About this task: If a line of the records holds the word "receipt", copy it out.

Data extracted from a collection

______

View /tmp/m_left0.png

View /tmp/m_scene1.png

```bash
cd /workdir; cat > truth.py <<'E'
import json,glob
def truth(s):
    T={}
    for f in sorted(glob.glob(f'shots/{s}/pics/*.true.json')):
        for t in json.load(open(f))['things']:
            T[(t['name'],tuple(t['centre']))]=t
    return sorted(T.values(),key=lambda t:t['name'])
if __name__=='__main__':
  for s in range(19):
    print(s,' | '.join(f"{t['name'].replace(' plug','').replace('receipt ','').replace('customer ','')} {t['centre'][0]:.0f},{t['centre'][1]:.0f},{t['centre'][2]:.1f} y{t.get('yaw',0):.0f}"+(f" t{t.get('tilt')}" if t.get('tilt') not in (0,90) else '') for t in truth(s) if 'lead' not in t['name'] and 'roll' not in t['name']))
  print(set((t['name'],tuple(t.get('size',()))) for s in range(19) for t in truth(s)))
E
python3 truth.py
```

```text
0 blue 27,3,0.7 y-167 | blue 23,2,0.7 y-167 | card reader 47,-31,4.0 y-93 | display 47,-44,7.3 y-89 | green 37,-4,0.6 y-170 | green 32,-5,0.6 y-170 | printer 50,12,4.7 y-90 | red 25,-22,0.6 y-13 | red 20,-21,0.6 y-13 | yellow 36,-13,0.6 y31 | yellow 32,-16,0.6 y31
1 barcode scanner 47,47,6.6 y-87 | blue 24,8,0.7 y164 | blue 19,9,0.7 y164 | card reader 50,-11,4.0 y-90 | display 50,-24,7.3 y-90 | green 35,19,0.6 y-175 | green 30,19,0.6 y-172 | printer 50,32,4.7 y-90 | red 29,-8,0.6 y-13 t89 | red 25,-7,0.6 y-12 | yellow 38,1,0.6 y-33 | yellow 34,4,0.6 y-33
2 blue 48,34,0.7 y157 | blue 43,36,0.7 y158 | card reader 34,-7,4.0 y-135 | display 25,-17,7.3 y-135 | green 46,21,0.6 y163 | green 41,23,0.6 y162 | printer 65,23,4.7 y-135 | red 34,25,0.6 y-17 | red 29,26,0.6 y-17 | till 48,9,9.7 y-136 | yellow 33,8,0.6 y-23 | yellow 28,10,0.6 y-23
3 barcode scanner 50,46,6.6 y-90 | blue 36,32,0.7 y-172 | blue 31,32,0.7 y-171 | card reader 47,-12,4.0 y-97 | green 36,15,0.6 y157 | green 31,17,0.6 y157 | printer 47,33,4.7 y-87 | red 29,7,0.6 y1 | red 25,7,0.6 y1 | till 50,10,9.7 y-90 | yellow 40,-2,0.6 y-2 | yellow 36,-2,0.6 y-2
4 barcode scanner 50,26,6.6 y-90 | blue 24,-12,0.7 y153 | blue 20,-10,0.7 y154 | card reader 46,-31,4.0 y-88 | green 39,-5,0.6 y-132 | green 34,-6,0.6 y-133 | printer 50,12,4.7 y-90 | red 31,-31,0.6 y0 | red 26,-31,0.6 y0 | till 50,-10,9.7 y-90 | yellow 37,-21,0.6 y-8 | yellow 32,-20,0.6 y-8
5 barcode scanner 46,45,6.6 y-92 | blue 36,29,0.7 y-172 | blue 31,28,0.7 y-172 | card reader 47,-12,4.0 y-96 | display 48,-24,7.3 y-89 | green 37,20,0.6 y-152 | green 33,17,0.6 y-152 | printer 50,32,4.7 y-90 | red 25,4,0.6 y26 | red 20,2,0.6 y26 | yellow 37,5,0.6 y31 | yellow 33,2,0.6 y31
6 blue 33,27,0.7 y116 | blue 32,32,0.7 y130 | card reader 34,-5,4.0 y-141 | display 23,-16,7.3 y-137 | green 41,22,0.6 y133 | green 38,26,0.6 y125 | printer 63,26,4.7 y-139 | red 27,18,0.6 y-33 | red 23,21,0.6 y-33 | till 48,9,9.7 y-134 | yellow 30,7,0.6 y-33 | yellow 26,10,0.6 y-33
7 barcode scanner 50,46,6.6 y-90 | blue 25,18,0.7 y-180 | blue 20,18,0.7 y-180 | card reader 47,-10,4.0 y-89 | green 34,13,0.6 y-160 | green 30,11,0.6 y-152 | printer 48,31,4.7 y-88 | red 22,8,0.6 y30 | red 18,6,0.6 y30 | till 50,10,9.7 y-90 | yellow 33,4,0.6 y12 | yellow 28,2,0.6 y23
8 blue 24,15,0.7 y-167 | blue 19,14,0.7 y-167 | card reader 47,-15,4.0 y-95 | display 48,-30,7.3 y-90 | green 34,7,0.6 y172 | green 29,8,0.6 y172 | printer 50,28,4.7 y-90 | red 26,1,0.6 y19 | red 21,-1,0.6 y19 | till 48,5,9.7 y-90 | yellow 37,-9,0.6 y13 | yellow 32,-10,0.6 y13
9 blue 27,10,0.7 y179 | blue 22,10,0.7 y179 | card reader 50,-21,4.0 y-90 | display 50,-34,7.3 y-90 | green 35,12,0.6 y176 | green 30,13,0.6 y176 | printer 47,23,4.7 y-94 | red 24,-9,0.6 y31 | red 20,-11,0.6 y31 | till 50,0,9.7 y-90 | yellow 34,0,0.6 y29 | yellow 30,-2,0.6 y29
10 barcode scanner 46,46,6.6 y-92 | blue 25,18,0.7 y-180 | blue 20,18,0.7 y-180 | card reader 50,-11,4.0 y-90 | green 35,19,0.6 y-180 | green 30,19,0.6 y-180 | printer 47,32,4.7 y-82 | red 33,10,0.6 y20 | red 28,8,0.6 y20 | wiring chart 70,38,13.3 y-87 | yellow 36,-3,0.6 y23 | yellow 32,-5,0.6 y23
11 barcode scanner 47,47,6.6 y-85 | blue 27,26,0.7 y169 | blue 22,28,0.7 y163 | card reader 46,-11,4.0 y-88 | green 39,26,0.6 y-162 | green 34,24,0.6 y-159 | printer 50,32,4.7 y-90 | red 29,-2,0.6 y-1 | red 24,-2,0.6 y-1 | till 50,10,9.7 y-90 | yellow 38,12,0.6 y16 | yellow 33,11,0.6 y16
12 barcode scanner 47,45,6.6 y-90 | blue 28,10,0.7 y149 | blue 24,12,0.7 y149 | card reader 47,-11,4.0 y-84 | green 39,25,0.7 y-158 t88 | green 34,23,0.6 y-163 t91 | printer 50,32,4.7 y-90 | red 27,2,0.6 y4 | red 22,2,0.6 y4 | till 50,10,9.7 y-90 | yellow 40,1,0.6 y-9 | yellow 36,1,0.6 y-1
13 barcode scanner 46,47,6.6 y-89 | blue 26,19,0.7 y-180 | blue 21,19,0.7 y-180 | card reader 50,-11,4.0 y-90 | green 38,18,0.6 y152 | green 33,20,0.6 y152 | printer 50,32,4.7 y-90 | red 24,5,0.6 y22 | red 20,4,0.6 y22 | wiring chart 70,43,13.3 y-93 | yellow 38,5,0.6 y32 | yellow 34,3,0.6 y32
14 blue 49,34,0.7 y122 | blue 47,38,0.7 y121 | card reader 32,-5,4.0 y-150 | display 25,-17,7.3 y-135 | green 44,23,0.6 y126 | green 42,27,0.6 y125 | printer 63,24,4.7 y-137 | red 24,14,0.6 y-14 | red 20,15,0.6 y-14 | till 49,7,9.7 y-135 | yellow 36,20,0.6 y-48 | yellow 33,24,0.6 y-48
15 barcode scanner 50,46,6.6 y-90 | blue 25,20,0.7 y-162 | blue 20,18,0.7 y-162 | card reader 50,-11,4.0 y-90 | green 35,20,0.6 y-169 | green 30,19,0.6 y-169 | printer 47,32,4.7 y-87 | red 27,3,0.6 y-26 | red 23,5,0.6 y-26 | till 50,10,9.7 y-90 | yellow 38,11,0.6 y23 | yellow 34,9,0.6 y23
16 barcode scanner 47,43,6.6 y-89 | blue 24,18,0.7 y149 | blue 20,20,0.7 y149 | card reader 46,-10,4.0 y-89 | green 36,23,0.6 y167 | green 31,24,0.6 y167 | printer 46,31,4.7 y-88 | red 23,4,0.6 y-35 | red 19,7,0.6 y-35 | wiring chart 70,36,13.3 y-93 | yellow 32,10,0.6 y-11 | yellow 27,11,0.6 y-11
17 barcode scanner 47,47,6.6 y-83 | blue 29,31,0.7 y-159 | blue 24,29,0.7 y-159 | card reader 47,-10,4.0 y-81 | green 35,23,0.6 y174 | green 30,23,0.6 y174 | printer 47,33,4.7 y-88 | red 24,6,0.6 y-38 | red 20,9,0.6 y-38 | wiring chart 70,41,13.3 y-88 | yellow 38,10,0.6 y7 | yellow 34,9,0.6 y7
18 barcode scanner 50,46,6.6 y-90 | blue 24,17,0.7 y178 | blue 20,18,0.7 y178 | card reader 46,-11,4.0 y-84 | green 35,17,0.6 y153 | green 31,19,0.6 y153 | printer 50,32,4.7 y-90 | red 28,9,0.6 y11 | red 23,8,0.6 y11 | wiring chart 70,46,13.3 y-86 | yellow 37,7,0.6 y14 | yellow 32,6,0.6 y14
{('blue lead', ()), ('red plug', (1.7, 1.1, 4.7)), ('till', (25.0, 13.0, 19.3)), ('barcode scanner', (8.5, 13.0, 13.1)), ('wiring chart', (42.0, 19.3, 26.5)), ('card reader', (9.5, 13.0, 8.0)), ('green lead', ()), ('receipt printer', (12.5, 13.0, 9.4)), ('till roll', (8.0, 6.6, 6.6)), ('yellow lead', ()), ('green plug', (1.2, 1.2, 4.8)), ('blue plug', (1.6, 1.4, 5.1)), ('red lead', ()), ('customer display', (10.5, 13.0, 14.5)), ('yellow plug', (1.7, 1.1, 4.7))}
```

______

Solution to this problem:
    print(s,' | '.join(f"{t['name'].replace(' plug','').replace('receipt ','').replace('customer ','')} {t['centre'][0]:.0f},{t['centre'][1]:.0f},{t['centre'][2]:.1f} y{t.get('yaw',0):.0f}"+(f" t{t.get('tilt')}" if t.get('tilt') not in (0,90) else '') for t in truth(s) if 'lead' not in t['name'] and 'roll' not in t['name']))
{('blue lead', ()), ('red plug', (1.7, 1.1, 4.7)), ('till', (25.0, 13.0, 19.3)), ('barcode scanner', (8.5, 13.0, 13.1)), ('wiring chart', (42.0, 19.3, 26.5)), ('card reader', (9.5, 13.0, 8.0)), ('green lead', ()), ('receipt printer', (12.5, 13.0, 9.4)), ('till roll', (8.0, 6.6, 6.6)), ('yellow lead', ()), ('green plug', (1.2, 1.2, 4.8)), ('blue plug', (1.6, 1.4, 5.1)), ('red lead', ()), ('customer display', (10.5, 13.0, 14.5)), ('yellow plug', (1.7, 1.1, 4.7))}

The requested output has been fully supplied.